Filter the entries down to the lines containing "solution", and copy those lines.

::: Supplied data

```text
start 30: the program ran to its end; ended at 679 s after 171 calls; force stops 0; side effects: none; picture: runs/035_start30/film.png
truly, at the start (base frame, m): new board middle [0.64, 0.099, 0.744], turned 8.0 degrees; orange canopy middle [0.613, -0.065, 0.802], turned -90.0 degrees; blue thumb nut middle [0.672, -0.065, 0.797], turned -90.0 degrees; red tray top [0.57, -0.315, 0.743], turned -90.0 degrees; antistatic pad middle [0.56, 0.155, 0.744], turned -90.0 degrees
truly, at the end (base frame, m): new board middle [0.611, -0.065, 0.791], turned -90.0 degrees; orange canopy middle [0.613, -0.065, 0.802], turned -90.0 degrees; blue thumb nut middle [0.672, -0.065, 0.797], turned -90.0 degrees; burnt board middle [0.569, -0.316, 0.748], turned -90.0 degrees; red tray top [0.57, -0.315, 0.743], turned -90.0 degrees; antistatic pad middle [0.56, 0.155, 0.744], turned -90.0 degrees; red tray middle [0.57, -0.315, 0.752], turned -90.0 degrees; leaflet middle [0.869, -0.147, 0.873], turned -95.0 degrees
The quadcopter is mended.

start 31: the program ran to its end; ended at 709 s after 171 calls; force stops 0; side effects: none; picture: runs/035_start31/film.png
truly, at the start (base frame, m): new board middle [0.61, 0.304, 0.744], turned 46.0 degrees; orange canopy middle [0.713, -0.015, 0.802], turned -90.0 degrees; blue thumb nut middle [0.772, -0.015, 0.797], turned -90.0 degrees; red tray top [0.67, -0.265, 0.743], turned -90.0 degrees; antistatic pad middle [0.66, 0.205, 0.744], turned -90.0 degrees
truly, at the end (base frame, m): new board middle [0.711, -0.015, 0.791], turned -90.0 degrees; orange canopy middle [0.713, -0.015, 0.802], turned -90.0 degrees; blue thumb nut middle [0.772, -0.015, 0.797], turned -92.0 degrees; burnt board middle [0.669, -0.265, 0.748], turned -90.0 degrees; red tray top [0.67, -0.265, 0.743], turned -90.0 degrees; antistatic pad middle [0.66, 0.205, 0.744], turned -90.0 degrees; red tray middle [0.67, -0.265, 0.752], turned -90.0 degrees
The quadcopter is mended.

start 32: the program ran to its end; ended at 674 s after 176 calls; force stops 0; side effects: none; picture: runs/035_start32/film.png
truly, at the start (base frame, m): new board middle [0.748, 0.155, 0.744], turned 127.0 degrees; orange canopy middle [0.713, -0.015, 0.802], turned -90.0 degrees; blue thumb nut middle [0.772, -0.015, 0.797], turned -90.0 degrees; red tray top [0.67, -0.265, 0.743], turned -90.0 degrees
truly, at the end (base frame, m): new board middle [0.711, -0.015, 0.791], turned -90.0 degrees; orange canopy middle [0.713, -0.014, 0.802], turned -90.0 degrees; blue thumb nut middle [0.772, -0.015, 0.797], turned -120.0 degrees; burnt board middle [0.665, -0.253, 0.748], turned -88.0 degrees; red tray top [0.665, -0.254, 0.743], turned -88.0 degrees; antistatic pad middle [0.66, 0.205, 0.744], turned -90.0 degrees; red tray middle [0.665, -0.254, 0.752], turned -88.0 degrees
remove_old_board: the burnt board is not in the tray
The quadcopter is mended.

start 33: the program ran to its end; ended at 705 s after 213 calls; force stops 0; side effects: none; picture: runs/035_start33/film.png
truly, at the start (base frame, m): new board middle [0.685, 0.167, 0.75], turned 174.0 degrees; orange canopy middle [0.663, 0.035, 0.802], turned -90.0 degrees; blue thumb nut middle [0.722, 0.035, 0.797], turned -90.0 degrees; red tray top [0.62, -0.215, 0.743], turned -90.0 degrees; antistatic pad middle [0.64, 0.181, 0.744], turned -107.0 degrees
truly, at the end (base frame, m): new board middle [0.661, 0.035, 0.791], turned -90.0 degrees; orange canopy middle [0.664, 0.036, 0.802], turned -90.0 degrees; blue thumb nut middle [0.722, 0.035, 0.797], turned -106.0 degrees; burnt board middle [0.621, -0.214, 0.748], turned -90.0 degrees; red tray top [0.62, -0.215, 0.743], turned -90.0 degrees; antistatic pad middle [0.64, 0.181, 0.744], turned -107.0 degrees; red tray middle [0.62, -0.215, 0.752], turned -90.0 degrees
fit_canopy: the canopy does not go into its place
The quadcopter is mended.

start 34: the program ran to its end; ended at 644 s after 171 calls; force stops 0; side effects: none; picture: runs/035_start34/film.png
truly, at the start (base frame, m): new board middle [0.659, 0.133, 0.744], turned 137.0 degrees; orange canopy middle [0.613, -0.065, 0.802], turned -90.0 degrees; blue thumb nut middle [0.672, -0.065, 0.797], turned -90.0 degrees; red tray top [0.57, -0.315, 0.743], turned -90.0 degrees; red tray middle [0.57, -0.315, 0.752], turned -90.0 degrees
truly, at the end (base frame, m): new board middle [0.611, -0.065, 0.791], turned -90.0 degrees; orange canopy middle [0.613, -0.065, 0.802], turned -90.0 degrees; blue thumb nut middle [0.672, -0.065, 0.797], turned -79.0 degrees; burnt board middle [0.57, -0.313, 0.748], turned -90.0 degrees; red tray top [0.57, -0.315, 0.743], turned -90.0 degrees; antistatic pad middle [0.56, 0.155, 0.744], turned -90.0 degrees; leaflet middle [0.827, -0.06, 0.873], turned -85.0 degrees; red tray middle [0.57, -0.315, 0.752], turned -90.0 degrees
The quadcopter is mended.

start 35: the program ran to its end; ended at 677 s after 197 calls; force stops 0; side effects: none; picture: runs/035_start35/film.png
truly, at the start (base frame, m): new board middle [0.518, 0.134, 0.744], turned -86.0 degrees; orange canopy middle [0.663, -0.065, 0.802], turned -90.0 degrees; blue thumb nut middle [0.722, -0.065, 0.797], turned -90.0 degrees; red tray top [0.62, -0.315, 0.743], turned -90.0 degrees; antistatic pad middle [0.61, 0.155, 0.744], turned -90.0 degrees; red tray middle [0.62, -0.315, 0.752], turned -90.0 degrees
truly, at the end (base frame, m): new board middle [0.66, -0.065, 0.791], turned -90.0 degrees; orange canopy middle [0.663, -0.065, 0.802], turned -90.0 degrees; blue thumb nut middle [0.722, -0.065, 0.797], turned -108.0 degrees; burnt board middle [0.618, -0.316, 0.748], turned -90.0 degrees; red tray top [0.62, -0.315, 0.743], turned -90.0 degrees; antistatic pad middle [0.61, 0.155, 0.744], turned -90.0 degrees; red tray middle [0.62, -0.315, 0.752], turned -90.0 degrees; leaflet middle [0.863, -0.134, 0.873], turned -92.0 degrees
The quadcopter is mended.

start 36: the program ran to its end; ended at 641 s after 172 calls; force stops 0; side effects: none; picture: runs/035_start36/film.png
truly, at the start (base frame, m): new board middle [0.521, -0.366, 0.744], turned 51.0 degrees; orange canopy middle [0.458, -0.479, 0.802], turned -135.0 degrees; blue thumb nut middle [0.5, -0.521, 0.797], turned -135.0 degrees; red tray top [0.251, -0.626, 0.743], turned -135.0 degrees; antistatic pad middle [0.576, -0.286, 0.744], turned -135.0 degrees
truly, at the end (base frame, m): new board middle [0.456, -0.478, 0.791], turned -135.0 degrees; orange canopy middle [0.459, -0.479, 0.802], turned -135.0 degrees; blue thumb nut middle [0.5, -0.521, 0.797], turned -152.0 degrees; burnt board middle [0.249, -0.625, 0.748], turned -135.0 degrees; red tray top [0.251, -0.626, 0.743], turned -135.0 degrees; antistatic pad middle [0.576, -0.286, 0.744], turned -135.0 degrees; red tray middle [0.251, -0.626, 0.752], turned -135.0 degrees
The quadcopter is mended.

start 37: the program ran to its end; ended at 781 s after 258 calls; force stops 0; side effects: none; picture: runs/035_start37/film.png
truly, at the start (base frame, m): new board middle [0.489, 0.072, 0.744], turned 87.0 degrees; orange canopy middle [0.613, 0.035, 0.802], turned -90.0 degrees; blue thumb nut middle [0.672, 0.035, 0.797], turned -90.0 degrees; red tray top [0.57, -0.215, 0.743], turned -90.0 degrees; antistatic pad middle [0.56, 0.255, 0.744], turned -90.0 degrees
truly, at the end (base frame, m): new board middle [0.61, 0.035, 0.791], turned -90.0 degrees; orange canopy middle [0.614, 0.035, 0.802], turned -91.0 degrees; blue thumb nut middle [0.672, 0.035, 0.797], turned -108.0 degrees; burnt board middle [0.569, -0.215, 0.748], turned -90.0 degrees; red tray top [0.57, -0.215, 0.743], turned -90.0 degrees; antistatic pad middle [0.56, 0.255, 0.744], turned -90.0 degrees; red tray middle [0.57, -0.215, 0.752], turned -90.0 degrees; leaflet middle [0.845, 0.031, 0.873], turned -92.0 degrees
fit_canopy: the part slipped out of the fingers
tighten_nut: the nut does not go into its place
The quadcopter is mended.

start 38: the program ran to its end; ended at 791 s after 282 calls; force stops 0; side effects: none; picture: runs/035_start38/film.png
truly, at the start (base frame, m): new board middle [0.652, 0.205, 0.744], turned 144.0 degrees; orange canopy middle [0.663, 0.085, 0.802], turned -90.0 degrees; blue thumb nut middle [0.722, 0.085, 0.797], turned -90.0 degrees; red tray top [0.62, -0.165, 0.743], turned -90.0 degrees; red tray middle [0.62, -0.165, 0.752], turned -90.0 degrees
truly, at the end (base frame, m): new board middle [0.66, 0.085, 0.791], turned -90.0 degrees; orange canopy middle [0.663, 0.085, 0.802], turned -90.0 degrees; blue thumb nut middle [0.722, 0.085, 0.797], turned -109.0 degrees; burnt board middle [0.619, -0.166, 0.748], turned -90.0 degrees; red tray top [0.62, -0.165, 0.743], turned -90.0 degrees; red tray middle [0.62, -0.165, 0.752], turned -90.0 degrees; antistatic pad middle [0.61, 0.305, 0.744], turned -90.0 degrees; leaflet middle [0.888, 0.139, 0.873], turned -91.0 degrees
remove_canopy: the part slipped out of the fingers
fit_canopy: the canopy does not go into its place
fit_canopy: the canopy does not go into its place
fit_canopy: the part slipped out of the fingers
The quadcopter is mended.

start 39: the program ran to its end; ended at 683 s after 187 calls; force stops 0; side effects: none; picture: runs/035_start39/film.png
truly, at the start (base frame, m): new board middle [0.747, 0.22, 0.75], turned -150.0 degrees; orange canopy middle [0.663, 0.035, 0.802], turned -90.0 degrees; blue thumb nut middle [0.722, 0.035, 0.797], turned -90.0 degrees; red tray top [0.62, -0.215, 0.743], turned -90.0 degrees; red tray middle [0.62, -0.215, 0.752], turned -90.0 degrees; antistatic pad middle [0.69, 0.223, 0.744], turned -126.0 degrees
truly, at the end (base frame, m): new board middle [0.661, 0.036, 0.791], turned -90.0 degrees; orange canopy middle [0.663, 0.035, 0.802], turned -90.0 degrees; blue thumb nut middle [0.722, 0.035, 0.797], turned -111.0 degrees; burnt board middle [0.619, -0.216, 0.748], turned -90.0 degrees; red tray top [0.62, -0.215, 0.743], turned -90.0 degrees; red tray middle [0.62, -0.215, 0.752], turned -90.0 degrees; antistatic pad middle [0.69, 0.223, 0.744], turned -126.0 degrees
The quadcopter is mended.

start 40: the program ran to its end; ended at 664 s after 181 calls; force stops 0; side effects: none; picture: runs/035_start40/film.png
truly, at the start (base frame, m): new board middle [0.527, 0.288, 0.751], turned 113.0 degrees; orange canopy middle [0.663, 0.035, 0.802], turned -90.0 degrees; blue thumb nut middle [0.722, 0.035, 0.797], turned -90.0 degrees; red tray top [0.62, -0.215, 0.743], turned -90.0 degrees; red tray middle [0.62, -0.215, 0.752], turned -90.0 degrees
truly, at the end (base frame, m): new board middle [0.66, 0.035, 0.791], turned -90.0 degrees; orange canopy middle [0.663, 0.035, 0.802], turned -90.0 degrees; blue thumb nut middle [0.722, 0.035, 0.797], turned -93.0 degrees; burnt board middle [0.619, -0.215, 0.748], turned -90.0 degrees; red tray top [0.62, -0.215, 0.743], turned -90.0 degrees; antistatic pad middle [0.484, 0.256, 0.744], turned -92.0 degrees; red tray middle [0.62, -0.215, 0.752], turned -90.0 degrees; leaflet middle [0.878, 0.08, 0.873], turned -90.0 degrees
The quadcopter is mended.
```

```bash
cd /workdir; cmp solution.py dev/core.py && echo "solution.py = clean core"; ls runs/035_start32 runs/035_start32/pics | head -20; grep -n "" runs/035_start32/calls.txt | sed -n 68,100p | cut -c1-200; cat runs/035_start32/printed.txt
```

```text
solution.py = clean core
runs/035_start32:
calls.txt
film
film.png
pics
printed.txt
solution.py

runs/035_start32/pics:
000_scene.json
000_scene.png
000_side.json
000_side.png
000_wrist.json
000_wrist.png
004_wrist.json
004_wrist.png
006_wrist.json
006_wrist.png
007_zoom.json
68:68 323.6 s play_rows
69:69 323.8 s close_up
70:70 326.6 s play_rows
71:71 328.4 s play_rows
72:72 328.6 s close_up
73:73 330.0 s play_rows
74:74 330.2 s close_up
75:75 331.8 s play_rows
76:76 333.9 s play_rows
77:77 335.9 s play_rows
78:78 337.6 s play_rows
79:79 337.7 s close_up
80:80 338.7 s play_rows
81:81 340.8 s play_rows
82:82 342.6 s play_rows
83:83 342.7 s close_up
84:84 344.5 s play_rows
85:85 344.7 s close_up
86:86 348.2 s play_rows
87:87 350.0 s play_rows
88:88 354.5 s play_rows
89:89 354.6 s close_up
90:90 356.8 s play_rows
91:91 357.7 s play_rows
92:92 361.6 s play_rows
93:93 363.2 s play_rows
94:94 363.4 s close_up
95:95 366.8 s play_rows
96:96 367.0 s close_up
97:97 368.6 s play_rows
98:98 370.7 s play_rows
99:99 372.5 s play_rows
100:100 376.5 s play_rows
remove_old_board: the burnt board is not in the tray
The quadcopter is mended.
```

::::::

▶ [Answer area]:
cd /workdir; cmp solution.py dev/core.py && echo "solution.py = clean core"; ls runs/035_start32 runs/035_start32/pics | head -20; grep -n "" runs/035_start32/calls.txt | sed -n 68,100p | cut -c1-200; cat runs/035_start32/printed.txt
solution.py = clean core
solution.py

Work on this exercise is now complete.